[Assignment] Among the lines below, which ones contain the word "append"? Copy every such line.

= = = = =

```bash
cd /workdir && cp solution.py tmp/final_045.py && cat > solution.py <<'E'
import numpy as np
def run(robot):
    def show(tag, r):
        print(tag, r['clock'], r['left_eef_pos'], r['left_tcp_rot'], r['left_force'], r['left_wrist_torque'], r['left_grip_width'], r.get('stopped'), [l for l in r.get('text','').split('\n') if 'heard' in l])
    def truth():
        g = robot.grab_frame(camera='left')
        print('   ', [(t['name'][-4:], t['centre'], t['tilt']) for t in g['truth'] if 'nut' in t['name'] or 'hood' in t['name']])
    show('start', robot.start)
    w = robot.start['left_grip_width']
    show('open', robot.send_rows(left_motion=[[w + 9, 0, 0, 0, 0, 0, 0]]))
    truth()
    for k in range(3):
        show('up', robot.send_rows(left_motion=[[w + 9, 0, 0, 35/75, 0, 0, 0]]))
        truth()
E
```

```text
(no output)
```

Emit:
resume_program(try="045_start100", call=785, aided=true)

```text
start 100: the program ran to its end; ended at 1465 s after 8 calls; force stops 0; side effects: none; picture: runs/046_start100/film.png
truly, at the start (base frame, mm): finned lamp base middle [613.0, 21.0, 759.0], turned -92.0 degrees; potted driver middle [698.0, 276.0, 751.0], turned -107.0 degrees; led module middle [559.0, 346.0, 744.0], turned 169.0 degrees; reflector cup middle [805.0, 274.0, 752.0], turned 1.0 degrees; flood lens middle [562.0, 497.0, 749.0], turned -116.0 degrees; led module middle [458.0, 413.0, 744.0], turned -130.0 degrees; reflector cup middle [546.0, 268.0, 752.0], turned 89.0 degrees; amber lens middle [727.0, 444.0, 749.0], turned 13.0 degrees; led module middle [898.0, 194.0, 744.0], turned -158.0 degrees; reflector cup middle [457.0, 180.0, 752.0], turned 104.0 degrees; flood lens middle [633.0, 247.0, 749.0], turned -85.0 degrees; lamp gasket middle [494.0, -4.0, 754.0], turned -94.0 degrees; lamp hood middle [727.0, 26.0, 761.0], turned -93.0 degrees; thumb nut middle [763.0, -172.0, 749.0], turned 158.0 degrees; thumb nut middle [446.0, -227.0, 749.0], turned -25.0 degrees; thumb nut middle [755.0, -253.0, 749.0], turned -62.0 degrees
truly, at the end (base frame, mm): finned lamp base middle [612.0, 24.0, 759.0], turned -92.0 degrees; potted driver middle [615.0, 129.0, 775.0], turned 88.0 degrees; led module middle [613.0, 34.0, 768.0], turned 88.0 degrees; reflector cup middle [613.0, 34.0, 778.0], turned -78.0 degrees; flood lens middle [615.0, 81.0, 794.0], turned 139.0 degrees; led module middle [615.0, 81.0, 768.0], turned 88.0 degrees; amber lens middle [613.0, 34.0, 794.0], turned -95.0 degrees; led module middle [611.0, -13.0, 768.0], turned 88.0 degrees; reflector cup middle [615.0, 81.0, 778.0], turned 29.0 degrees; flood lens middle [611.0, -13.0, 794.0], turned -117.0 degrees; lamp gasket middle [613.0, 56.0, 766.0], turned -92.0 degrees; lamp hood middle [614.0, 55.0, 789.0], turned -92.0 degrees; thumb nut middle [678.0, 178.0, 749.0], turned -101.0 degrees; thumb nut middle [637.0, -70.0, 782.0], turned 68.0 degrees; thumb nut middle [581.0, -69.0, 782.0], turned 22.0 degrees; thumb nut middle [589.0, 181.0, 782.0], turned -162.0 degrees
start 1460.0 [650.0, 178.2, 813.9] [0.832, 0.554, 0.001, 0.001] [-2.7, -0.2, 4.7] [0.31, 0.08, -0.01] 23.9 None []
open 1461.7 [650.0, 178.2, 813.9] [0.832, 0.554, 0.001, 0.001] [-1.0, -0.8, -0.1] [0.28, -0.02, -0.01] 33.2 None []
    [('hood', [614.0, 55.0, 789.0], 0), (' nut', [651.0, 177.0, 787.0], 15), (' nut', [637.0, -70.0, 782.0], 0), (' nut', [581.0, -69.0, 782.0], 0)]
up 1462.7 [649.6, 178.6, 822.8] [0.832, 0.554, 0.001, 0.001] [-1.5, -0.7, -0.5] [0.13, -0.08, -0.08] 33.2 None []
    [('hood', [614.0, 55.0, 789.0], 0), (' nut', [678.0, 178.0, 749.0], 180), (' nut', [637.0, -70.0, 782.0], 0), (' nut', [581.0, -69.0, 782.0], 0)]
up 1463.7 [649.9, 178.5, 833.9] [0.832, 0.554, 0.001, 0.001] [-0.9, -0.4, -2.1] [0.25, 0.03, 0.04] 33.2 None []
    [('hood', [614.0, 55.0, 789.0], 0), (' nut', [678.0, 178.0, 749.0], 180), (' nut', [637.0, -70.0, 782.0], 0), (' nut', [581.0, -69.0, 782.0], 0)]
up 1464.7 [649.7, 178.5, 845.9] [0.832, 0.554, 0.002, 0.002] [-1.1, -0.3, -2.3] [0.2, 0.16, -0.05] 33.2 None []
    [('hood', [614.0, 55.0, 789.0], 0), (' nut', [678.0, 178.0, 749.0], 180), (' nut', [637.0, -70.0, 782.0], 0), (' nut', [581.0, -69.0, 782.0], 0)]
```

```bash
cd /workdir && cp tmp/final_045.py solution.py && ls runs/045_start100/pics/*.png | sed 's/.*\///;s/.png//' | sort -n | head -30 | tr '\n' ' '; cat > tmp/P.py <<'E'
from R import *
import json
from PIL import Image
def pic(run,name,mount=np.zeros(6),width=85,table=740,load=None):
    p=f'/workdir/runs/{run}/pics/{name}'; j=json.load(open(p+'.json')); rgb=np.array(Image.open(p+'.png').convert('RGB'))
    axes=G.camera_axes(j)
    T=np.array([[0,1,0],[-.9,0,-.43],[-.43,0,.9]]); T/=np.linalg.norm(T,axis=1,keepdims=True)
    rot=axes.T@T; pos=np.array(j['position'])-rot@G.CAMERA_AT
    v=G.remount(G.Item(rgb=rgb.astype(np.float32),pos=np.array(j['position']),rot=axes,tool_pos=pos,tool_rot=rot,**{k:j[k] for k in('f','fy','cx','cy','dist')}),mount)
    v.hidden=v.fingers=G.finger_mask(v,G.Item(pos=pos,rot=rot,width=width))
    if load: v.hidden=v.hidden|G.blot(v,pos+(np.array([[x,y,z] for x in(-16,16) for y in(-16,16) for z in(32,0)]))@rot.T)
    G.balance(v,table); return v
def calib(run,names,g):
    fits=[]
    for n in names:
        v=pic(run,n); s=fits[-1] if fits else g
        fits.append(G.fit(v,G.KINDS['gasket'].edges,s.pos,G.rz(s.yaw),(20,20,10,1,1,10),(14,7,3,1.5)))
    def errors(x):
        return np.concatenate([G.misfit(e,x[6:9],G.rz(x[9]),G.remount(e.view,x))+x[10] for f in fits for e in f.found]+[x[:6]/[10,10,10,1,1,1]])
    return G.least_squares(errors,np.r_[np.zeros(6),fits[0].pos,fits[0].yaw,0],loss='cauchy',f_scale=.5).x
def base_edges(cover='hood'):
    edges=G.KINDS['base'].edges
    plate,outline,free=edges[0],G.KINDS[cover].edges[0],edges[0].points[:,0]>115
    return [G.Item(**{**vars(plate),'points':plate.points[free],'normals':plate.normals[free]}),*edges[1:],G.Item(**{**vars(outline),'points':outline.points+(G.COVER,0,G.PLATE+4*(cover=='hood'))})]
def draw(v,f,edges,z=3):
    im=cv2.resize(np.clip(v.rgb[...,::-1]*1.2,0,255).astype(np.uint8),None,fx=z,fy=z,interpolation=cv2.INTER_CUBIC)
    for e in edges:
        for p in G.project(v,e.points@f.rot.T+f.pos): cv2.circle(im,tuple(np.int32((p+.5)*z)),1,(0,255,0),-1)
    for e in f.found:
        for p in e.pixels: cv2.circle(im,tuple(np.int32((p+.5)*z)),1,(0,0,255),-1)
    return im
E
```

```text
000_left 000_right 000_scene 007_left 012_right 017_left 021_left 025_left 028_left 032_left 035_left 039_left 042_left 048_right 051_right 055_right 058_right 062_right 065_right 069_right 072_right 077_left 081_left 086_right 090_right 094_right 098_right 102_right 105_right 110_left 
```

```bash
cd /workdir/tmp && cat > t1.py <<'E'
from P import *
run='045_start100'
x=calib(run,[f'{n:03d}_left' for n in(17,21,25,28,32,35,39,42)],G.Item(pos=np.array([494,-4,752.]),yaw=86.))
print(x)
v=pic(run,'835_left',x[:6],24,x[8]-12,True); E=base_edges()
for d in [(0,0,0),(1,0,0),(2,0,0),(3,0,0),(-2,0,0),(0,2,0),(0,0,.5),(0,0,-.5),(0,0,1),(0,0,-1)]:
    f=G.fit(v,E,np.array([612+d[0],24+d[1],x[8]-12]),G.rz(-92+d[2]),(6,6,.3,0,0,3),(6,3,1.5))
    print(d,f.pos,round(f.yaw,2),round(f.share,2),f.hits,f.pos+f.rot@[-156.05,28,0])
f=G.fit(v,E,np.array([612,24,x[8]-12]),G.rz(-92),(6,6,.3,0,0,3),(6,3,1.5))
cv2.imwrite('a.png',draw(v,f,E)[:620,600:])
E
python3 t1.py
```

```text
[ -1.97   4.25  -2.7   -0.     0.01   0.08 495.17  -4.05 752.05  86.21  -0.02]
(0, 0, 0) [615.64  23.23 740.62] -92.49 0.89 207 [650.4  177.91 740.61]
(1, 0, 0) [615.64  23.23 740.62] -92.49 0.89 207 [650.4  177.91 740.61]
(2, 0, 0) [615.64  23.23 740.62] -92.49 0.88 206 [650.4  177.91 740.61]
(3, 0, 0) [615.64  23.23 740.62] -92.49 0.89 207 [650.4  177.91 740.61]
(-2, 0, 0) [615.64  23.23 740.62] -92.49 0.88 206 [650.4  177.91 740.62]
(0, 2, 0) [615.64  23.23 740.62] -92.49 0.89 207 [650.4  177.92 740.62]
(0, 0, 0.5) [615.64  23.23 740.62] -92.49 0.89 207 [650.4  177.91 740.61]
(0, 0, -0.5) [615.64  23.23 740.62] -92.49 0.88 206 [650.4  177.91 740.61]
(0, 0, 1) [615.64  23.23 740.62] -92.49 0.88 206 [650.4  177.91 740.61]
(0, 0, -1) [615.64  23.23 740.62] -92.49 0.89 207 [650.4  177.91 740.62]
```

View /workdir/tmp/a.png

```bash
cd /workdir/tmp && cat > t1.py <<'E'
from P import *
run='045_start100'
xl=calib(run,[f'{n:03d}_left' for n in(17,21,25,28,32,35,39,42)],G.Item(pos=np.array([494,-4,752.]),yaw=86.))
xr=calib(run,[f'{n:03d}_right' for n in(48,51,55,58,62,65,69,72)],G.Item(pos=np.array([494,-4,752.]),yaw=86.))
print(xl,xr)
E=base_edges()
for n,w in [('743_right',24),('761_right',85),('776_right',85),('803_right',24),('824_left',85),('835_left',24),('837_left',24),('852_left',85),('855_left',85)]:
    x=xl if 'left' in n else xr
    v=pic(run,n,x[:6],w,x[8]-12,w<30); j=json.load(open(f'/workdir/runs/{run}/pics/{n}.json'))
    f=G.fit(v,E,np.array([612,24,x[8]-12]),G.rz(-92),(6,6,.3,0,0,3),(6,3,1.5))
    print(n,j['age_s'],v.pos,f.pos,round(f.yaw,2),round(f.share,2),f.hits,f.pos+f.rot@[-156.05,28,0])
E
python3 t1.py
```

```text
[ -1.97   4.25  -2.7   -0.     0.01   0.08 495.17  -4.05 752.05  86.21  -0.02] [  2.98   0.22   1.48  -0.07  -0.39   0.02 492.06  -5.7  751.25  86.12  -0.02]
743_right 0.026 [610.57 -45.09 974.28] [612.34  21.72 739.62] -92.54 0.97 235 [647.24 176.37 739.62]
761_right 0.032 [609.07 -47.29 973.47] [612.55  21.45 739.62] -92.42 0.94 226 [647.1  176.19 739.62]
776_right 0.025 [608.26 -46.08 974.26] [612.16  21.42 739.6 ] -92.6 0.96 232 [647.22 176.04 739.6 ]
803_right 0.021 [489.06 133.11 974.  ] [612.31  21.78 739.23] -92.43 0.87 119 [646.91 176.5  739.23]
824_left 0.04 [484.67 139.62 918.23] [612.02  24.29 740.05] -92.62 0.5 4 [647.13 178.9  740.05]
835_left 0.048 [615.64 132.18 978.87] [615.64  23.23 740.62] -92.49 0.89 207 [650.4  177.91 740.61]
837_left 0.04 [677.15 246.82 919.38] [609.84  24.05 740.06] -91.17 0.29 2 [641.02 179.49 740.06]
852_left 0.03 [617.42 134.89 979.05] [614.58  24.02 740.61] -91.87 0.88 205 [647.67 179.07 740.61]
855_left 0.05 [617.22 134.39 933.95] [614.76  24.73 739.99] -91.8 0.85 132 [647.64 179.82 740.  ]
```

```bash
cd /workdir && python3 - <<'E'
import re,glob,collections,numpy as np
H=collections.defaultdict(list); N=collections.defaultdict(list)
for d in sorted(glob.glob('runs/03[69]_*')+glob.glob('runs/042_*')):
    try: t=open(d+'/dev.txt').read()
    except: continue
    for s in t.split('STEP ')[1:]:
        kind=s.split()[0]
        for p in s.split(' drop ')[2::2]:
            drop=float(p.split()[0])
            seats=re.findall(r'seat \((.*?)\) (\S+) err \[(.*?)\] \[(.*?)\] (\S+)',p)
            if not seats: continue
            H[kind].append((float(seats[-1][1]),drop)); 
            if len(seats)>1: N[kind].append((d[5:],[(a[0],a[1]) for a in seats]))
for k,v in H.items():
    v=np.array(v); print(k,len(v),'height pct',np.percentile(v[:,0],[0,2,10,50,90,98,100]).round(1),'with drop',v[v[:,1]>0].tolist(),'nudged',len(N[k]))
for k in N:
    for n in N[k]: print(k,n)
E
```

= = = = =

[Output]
        fits.append(G.fit(v,G.KINDS['gasket'].edges,s.pos,G.rz(s.yaw),(20,20,10,1,1,10),(14,7,3,1.5)))
            H[kind].append((float(seats[-1][1]),drop)); 
            if len(seats)>1: N[kind].append((d[5:],[(a[0],a[1]) for a in seats]))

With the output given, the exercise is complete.